Findings from the ALCHEMIST trial indicate 53% of patients received adequate lymph node dissection and only 57% received adjuvant chemotherapy, despite indications for this treatment.
A retrospective analysis of the ALCHEMIST trial (NCT02194738) revealed that a substantial proportion of patients with resected non–small cell lung cancer (NSCLC) who consented to adjuvant therapy screening did not receive adequate lymph node dissection or adjuvant chemotherapy.1 Findings indicate 53% of patients received adequate lymph node dissection and only 57% received adjuvant chemotherapy, despite indications for this treatment.
These results emphasize the need to optimize the use of proven therapies in early-stage NSCLC. Investigators noted that adequate lymph node staging has been associated with improved outcomes, and the use of adjuvant chemotherapy (specifically cisplatin-based) has led to improved survival by approximately 5% at 5 years.2
In the trial, 5 process outcomes were analyzed: if a patient had an anatomical resection, received adequate lymph node dissection, received any adjuvant chemotherapy, received any cisplatin-based adjuvant chemotherapy, and received at least 4 cycles of adjuvant chemotherapy.
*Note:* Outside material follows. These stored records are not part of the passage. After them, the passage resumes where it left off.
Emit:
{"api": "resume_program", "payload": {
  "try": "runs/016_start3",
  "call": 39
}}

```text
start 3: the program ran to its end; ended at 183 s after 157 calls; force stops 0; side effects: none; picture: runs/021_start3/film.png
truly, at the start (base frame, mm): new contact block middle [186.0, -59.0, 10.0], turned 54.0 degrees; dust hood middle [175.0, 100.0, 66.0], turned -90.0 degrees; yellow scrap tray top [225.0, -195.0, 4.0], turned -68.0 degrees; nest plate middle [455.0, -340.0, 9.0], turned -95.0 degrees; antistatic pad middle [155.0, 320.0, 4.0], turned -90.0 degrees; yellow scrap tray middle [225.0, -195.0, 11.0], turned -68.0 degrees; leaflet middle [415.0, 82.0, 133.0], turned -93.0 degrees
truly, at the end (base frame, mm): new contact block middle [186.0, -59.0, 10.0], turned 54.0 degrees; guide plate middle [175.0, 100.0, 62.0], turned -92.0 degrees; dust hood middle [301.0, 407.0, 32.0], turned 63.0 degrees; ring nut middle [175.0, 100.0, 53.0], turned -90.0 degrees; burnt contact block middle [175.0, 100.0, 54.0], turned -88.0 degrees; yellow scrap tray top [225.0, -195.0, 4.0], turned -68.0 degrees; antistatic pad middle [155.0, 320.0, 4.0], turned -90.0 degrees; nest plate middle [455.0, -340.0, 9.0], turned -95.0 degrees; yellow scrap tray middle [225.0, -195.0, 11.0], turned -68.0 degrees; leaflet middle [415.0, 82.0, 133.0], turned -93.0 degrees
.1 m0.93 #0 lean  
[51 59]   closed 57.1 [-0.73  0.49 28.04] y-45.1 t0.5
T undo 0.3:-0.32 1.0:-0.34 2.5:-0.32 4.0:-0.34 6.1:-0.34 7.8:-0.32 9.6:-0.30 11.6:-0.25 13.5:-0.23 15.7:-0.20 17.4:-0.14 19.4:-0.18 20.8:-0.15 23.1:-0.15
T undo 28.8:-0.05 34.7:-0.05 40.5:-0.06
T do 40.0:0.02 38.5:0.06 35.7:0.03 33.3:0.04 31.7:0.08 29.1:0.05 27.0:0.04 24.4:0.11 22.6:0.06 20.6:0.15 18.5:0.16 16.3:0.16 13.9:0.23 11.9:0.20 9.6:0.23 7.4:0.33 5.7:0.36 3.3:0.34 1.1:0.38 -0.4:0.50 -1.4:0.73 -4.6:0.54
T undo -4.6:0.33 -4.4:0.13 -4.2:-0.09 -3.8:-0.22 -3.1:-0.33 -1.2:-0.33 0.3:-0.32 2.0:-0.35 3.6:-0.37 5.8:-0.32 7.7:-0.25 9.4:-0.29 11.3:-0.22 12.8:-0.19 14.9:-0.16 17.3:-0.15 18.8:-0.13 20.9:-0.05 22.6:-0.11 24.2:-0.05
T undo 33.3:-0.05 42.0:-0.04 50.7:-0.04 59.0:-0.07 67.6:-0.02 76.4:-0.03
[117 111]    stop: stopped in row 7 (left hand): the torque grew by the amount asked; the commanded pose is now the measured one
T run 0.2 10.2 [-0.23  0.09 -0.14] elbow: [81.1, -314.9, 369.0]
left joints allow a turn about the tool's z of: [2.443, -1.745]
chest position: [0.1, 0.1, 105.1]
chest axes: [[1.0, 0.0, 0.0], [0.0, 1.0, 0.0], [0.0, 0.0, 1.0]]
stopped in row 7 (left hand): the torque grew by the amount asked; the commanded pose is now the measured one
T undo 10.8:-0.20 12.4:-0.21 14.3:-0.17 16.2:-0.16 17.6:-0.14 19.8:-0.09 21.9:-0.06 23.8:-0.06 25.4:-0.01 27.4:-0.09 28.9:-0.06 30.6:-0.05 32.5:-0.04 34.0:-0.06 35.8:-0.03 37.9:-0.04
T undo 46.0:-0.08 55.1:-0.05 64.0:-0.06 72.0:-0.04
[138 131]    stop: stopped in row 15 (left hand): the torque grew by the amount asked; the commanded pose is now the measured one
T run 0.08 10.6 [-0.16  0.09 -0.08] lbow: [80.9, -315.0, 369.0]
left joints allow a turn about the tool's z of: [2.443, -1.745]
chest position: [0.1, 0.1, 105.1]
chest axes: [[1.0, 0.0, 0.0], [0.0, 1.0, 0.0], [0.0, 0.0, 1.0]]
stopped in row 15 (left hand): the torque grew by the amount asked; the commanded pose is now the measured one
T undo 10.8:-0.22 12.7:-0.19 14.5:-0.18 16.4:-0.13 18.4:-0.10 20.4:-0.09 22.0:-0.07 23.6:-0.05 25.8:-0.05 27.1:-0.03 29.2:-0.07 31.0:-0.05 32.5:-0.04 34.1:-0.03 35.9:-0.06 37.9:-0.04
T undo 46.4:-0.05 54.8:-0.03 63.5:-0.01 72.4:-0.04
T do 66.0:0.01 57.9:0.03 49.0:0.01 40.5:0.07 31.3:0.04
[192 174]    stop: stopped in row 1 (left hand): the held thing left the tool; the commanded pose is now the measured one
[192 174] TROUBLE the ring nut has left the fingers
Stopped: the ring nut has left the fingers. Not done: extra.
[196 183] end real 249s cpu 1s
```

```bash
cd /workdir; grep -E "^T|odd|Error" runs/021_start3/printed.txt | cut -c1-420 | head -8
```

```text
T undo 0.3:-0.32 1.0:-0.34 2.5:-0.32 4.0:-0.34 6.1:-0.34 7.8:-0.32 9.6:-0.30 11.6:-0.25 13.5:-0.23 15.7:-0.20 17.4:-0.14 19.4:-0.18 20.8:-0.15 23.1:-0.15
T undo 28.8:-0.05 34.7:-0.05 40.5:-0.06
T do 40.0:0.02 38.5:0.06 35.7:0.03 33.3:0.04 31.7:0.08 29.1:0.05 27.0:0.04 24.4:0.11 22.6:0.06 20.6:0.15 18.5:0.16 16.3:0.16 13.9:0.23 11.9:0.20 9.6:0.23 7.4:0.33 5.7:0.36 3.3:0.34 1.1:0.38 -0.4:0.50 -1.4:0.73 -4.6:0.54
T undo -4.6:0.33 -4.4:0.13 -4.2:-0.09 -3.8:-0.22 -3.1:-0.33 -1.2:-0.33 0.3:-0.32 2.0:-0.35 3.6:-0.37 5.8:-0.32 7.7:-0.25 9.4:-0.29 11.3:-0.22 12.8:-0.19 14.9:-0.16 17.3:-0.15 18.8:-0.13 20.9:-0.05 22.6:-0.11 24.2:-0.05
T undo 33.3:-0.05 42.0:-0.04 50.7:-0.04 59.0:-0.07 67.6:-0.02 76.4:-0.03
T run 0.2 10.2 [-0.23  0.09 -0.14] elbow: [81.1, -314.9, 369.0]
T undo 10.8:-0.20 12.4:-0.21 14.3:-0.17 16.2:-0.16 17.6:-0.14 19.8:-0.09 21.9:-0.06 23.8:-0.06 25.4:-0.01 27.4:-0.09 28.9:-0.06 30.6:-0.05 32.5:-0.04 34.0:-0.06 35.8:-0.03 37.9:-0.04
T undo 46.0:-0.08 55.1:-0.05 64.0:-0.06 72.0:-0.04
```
In addition to rates of lymph node resection and receiving adjuvant chemotherapy, investigators reported that 95% (n = 2697) of patients had resection, 44% (n = 1237) received at least 4 cycles of platinum-based adjuvant chemotherapy, and 34% (n = 965) received any cisplatin-based adjuvant chemotherapy.
When investigators evaluated outcomes, there was a statistically significant difference in the receipt of adjuvant chemotherapy by age (relative risk [RR], 0.54; 95% CI, 0.42-0.70 for patients aged ≥ 80 years vs those 60-69 years; P < .00024). Patients with stage II or IIIA disease were significantly more likely to receive adjuvant chemotherapy than those with stage IB disease (stage II disease: RR, 1.49; 95% CI, 1.30-1.71; stage IIIA disease: RR, 1.67; 95% CI, 1.46-1.91; P < .00024).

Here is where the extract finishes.